Fu allora che venni spinto verso il centro della stanza, qualcuno, piuttosto forte, volendo entrare nella stanza aveva spinto la porta sulla quale ero mollemente appoggiato. Quasi persi l'equilibrio e nel tentativo di riprendermi l'armatura che indossavo tintinnò violentemente.
L'elfa mi guardò e sospirò, poi sorrise e tornò a guardare il malato.
Alle mie spalle un uomo alto quasi il doppio di me, senza neppure degnarmi di uno sguardo, mi superò e raggiunse il letto "come sta?" chiese un po' sbrigativo.
"Starà bene, mio signore" disse l'elfa alzando il capo e guardando il nuovo arrivato "starà bene" ripeté scandendo le parole forse per rassicurare il gigante che si era avvicinato.
L'uomo accarezzò delicatamente la fronte del fanciullo che sdraiato non disse nulla, poi ritirò la mano velocemente come se si fosse scottato.
"Vi lascio" disse in un sussurro e camminando veloce mi si affiancò "Khellendrox, meglio tardi che mai" disse ridacchiando e uscendo dalla stanza.
Mi rimproverai di aver fatto tardi ma in cuor mio seppi immediatamente che il giovane era in buone mani.
Restai in silenzio e tornai a guardare le cure che l'elfa stava nuovamente prestando a Giacomo, si era nuovamente inginocchiata e nuovamente stava pregando.
La luce arancione intorno alla sagoma del malato divenne rossastra, poi viola e in fine assunse una sfumatura lilla. Il tutto durò solo pochi istanti, quindi la stanza piombò nella totale oscurità.
Giacomo tossì e si mise a sedere l'elfa gli porse le mani e i due restarono immobili in quella posizione non saprei dire per quanto.
A spezzare quel momento quasi infinito arrivò Ahirora con un candelabro piuttosto elaborato, mi salutò senza emettere un suono, limitandosi ad abbassare il capo e sorridendo, poi si affiancò all'elfa.
"Alhe, grazie di cuore"
"Non è stato nulla, Ehra ha ascoltato le mie preghiere" si limitò a dire l'elfa alzandosi e venendomi incontro "mastro nano" salutò abbozzando un sorriso sornione.

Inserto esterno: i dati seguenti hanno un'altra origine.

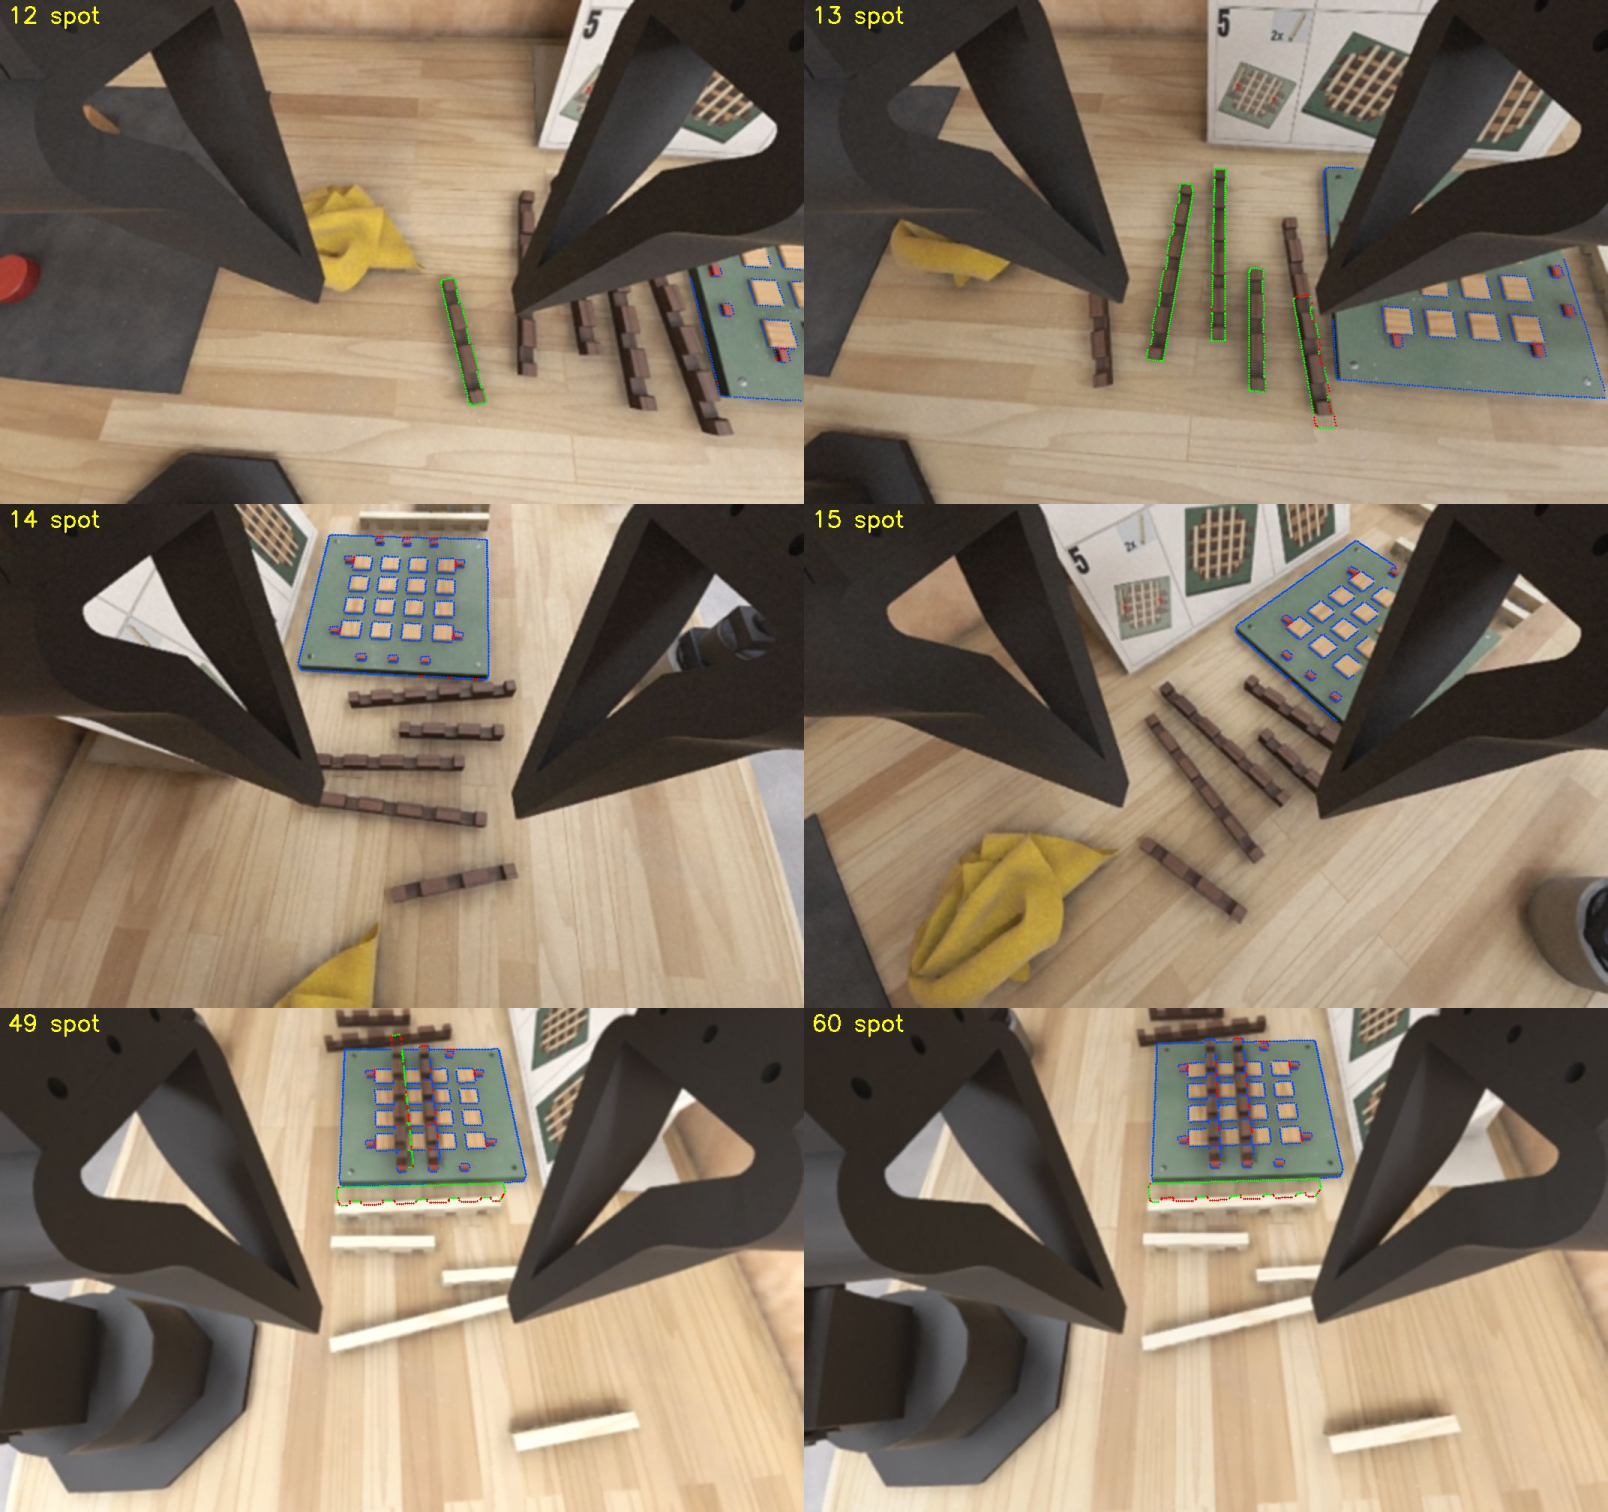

Non dissi nulla, lasciai la stanza uscendo alle sue spalle e richiudendo la porta.
Non fraintendetemi, solitamente non amo parlar bene degli elfi, ma in questo caso devo ricredermi, incontrai nuovamente Alhe, quando per caso mi trovai ad attraversare il bosco di Rahalg, in quell'occasione, accostandomi alle acque placide del fiume che scorre al suo interno, la scorsi intenta a canticchiare una canzone delle ninfe, non la interruppi fino a quando la sua voce argentina emise l'ultima nota, poi mi salutò cordialmente e mi fece entrare nella sua casetta, lì, si dimostrò molto ospitale, mi offrì una bevanda dolciastra e riuscimmo a chiacchierare a lungo. Mi raccontò della sua formazione e dei poteri che le venivano dalla dea Ehra, poi mi chiese della mia formazione clericale e cosa mi portasse ad attrversare quel bosco dove lei e le sue sorelle abitavano quasi in completa solitudine.